Das Wort „kupieren“ kommt vom französischen „couper“, was so viel wie „schneiden“ bedeutet. Das Kupieren von Rute aber auch Ohren beschreibt also das chirurgische Kürzen und war bis vor wenigen Jahrzehnten in vielen Ländern eine gängige Praxis. Mit unserem heutigen Verständnis von Tierschutz klingt das für viele ziemlich barbarisch.
Gründe für das Kupieren von Rute und Ohren
Warum wurde Hunden überhaupt die Rute oder auch die Ohren kupiert? Die Gründe dafür sind tatsächlich vielfältig. An erster Stelle ist jedoch die Funktionalität zu nennen. Bei einigen „Arbeitshunden“, wie zum Beispiel Jagd- oder Hütehunden, wurden die Ruten früher kupiert, um Verletzungen im dichten Unterholz zu verhindern. Warum sich die Hunde an ihrer Rute oder den Ohren verletzen sollen, ist unklar und nicht wissenschaftlich belegt. Das Kupieren bietet also keinen echten Vorteil.
Wie bei vielen heutigen Rassemerkmalen war ein Grund für das Kupieren die Ästhetik. In vielen Kulturen wurden früher bestimmte Hunderassen mit kupierten Ohren und Schwänzen als besonders edel oder rassetypisch angesehen. Einige Hunderassen, wie zum Beispiel der Dobermann, sollten durch die kupierten Körperfortsätze schärfer erscheinen und sie davor schützen, beim Angriff festgehalten zu werden.
Kupierte Hunde als soziales Statussymbol
Zudem waren Hund mit kupierten Ohren oder Rute in manchen Gesellschaften früher ein Zeichen von Reichtum und hohem sozialen Status. Nur wohlhabende Menschen konnten sich diesen oft teuren (und blutigen) Eingriff leisten.
Ein Grund, warum vor allem bei Hunderassen, die früher zum Kampf eingesetzt wurden, kupierte Ruten und Ohren vorkamen, ist Aggressivität. So gab es die weitverbreitete aber falsche Annahme, dass das Kupieren von Schwänzen und Ohren Hunde aggressiver oder weniger empfindlich machen würde.
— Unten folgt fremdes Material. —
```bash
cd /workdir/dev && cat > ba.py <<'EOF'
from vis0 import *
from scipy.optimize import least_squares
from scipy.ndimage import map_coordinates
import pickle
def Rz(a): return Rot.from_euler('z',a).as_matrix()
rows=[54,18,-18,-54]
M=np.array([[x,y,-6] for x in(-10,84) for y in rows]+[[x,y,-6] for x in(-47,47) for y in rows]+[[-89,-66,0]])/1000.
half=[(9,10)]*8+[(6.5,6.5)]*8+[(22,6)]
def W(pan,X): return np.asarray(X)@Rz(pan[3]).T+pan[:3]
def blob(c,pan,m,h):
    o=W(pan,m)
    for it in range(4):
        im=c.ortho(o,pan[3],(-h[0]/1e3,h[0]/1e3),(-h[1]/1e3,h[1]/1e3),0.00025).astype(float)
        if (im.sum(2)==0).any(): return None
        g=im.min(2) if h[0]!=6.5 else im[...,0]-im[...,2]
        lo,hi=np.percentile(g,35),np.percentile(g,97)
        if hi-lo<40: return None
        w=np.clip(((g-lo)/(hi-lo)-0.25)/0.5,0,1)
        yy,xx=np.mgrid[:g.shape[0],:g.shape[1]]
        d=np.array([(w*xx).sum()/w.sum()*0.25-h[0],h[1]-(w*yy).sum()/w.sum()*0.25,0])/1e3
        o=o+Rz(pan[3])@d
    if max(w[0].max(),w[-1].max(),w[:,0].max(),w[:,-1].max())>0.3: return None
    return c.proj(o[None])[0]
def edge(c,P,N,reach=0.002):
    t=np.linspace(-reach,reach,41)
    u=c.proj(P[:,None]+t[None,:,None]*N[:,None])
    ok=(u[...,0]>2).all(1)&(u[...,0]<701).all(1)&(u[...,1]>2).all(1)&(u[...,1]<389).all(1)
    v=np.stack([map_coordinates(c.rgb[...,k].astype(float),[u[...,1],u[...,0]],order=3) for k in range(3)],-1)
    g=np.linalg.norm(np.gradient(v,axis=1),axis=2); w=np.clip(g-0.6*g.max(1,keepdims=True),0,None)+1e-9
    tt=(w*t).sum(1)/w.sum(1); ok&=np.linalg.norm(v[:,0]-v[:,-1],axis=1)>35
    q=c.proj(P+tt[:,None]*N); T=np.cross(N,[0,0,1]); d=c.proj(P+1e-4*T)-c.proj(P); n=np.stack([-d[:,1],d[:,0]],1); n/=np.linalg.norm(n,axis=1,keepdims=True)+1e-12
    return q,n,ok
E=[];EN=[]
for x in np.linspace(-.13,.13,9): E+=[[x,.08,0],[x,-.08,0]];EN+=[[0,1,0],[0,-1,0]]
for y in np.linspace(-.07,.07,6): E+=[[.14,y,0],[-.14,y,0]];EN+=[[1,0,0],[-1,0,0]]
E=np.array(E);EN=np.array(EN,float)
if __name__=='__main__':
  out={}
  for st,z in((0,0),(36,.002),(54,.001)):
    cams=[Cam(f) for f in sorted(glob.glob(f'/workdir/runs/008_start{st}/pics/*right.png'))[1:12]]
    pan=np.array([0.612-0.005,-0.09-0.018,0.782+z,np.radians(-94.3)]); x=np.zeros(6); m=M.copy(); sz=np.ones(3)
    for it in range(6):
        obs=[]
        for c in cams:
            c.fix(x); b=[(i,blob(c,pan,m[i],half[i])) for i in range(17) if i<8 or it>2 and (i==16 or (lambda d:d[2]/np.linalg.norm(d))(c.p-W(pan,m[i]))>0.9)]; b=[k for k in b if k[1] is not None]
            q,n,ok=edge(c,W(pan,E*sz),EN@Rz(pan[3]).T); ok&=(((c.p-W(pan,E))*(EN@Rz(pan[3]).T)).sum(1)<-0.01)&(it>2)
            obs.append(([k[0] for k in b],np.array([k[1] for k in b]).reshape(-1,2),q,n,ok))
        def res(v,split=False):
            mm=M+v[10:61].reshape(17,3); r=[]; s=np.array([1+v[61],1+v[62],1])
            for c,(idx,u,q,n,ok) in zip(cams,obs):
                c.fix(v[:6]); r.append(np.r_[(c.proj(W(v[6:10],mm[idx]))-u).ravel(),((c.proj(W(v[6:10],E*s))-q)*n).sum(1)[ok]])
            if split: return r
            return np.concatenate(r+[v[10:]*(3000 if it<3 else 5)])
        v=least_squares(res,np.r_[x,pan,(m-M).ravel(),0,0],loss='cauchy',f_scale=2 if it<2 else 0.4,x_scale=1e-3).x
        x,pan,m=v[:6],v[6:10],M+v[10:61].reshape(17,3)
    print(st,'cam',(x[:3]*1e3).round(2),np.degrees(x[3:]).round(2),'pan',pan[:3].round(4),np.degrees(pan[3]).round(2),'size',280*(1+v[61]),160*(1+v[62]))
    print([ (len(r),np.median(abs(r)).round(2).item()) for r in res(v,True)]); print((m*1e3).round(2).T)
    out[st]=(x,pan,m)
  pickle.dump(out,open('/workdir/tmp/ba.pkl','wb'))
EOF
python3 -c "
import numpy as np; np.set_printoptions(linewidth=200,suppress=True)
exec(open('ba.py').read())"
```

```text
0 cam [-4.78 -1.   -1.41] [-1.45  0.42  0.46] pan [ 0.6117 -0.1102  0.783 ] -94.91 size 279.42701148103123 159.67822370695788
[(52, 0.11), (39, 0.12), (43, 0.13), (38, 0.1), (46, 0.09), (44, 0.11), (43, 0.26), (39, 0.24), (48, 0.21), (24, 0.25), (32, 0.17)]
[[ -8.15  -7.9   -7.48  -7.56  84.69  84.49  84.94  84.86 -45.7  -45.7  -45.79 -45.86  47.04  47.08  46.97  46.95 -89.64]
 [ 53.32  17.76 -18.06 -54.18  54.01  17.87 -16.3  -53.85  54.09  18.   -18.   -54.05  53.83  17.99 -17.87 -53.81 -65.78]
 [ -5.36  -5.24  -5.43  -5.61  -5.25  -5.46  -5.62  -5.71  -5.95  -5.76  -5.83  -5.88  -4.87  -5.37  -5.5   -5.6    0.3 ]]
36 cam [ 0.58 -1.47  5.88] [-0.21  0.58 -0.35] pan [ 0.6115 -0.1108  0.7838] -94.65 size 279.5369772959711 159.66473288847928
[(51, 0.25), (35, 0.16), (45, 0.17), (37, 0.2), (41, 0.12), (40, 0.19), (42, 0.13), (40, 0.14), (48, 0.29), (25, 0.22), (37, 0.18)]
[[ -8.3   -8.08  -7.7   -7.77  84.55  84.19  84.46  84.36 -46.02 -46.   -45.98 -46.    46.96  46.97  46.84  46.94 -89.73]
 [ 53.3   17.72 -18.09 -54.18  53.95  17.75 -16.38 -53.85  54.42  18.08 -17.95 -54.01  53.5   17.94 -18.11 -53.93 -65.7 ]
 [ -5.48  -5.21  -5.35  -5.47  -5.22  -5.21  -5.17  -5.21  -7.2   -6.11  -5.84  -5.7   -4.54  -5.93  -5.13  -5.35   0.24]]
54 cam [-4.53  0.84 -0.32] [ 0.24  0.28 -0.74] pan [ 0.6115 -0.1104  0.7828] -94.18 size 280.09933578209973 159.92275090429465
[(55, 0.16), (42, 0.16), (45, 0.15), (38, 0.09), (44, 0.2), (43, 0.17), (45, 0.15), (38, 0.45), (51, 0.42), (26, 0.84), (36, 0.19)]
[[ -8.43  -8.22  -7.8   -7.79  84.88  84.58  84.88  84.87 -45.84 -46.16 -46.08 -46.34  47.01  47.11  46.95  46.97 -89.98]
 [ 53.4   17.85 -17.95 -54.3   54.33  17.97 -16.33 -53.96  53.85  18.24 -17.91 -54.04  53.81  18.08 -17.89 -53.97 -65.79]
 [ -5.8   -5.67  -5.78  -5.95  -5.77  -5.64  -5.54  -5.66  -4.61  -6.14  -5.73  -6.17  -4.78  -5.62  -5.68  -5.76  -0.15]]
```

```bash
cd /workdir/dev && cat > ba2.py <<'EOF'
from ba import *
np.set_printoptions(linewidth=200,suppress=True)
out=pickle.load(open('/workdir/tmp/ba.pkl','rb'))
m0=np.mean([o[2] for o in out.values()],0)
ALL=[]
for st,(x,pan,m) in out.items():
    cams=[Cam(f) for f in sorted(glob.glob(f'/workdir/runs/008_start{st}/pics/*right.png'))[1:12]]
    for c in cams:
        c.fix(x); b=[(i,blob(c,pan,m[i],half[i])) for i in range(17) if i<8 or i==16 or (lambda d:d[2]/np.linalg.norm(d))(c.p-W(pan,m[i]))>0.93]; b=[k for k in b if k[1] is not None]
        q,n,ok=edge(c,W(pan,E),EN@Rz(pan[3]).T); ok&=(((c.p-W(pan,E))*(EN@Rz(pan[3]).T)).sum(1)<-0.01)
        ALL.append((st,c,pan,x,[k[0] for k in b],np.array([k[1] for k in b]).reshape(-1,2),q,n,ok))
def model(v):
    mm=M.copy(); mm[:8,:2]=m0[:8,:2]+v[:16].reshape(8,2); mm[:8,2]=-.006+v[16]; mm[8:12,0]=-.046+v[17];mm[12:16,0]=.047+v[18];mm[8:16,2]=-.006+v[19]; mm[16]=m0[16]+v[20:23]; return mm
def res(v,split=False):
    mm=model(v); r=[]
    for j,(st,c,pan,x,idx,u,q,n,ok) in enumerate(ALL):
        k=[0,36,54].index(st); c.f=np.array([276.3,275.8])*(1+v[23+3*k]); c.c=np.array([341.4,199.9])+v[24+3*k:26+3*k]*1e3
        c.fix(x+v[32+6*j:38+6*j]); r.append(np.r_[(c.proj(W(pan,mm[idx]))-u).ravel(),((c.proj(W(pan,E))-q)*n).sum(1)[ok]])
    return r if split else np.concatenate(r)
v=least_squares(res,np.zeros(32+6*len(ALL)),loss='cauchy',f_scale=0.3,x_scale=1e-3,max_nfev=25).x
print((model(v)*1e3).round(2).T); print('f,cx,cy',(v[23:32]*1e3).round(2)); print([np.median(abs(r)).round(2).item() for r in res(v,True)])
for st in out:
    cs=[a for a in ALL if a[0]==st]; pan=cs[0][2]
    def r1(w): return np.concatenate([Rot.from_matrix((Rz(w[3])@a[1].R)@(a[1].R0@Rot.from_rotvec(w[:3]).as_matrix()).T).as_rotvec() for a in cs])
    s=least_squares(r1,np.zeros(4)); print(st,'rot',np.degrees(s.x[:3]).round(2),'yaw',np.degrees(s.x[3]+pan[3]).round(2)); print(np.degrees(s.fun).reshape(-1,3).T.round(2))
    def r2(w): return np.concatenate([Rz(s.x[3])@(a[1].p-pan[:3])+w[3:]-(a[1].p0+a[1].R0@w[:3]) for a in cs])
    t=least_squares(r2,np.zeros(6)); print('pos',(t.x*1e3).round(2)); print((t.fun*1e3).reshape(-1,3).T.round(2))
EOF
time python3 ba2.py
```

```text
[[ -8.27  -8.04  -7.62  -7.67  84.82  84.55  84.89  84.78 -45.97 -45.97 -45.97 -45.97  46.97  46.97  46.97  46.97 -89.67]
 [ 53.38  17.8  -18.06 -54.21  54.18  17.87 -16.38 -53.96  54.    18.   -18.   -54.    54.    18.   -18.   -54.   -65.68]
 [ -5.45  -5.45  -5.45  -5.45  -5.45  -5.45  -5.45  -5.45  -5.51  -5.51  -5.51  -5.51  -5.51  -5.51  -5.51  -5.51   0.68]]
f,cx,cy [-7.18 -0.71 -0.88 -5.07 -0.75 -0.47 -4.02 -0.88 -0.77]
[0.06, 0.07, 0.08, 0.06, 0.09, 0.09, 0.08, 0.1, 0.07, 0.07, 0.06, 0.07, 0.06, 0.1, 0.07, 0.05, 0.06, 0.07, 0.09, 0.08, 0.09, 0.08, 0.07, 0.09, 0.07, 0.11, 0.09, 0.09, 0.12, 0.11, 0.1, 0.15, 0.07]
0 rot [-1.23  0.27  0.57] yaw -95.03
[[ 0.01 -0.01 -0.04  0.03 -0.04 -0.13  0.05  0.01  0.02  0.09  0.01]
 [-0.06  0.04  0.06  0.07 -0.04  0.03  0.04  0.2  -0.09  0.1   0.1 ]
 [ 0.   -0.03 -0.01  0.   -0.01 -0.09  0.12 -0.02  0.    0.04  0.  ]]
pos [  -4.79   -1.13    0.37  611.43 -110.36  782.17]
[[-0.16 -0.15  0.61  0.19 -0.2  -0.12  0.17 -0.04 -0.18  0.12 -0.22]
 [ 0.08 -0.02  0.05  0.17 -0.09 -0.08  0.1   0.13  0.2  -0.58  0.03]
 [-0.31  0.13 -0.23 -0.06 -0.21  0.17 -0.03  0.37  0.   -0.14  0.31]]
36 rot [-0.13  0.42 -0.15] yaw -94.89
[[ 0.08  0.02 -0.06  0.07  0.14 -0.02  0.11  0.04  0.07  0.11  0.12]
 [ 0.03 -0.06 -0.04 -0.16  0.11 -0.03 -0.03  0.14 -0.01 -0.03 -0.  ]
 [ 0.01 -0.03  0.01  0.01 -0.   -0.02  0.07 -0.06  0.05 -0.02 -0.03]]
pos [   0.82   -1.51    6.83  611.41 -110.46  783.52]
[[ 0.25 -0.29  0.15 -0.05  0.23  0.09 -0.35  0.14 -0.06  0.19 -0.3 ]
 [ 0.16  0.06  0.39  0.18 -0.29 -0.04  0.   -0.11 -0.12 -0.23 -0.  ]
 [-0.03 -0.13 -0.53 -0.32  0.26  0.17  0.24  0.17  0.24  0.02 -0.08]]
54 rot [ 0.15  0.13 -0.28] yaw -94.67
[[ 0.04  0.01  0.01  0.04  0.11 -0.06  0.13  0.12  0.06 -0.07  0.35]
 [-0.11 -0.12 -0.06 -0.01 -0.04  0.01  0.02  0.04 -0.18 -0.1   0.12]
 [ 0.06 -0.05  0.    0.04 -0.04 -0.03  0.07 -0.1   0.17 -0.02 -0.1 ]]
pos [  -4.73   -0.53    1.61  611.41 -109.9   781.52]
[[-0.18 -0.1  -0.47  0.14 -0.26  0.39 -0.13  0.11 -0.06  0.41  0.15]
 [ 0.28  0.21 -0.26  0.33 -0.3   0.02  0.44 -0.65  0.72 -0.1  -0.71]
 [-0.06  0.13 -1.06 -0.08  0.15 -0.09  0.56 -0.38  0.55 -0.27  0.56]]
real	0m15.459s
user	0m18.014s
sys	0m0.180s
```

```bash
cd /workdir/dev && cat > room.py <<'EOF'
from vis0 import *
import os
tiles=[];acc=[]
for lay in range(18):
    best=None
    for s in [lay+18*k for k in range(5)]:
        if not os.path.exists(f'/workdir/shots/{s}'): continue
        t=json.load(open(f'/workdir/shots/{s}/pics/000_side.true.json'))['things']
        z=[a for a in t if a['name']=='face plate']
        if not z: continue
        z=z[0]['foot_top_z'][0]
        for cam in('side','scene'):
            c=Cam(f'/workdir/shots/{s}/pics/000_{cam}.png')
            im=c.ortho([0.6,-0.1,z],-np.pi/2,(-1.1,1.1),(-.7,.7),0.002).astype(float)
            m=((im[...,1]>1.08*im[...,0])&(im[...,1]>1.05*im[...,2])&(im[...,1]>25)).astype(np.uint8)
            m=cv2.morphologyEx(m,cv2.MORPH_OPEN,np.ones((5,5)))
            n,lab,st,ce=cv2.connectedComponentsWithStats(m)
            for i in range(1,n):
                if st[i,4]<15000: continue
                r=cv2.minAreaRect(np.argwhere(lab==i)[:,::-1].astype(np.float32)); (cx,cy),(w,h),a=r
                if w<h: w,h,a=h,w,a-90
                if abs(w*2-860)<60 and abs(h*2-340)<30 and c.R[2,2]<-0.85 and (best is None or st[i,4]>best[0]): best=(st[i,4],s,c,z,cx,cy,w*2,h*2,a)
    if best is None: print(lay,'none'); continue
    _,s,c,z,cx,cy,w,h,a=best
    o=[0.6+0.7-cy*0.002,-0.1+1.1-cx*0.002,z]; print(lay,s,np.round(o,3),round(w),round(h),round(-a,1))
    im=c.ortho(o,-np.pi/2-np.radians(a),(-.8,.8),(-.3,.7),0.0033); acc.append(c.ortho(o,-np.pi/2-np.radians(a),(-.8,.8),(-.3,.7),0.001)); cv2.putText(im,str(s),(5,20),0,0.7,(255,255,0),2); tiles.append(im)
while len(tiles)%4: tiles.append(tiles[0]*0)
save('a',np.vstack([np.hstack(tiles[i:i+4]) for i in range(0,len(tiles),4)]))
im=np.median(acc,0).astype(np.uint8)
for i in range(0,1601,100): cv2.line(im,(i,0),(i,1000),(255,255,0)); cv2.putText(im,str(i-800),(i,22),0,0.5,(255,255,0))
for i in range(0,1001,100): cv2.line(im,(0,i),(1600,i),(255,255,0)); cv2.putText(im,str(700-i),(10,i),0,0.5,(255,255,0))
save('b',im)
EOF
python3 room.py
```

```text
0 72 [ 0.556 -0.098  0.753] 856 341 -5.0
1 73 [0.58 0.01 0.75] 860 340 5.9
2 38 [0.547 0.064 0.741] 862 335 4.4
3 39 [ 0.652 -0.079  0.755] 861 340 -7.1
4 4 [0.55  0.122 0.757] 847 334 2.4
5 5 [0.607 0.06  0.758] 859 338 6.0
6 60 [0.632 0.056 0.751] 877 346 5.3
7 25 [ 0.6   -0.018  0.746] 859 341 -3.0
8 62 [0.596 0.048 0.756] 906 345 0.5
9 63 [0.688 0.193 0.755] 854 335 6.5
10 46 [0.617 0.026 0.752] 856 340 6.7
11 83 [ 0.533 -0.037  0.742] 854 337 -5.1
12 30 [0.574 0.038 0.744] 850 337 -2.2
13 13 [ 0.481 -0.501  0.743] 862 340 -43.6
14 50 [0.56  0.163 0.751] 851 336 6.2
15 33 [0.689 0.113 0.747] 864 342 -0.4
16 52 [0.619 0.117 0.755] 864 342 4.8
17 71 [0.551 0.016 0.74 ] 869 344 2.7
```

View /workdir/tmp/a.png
Die Schattenseiten des Kupierens
Das Kupieren von Rute und Ohren beim Hund ist ein schmerzhafter Eingriff, der für die Tiere mit erheblichen Risiken verbunden ist. Denn in der Regel wird das Kupieren nicht unter Narkose durchgeführt. Selbst wenn die Hunde eine Narkose erhalten, ist der Eingriff anschließend mit starken Schmerzen verbunden. Die offene Wunde ist zudem anfällig für Infektionen.
Schließlich kann der Verlust der Rute kann für Hunde eine tiefe emotionale Belastung darstellen. Der Schwanz ist ein wichtiges Kommunikationsmittel. Hunde wedeln mit ihm, stellen ihn auf, wenn sie etwas sehen und zeigen mit der Rute ihre Gefühle.
Deswegen ist das Kupieren von Hunden in Deutschland laut dem Deutschen Tierschutzbund illegal. Paragraf 6, Absatz 1 Satz 1 des Tierschutzgesetzes verbietet das Kupieren von Hunderuten seit mehr als 20 Jahren. Das Kupieren der Ohren ist bereits seit 1987 nicht zulässig.1
Unter diesen Umständen werden Rute und Ohren trotzdem kupiert
Doch keine Regel ohne Ausnahme! So brutal das Kupieren von Hundeschwänzen auch ist und obwohl es eigentlich verboten ist, gibt es dennoch Menschen, die das Verbot umgehen und ins Ausland reisen, um dort kupieren zu lassen. Dieser sogenannte „Kupiertourismus“ ist ebenfalls verboten.
Es gibt allerdings auch Hunde, die ohne Rute zur Welt kommen, wie zum Beispiel Bretonen. Diese angeborene Verkürzung nennt sich „Anurie“ und ist optisch kaum von einer kupierten Rute zu unterscheiden.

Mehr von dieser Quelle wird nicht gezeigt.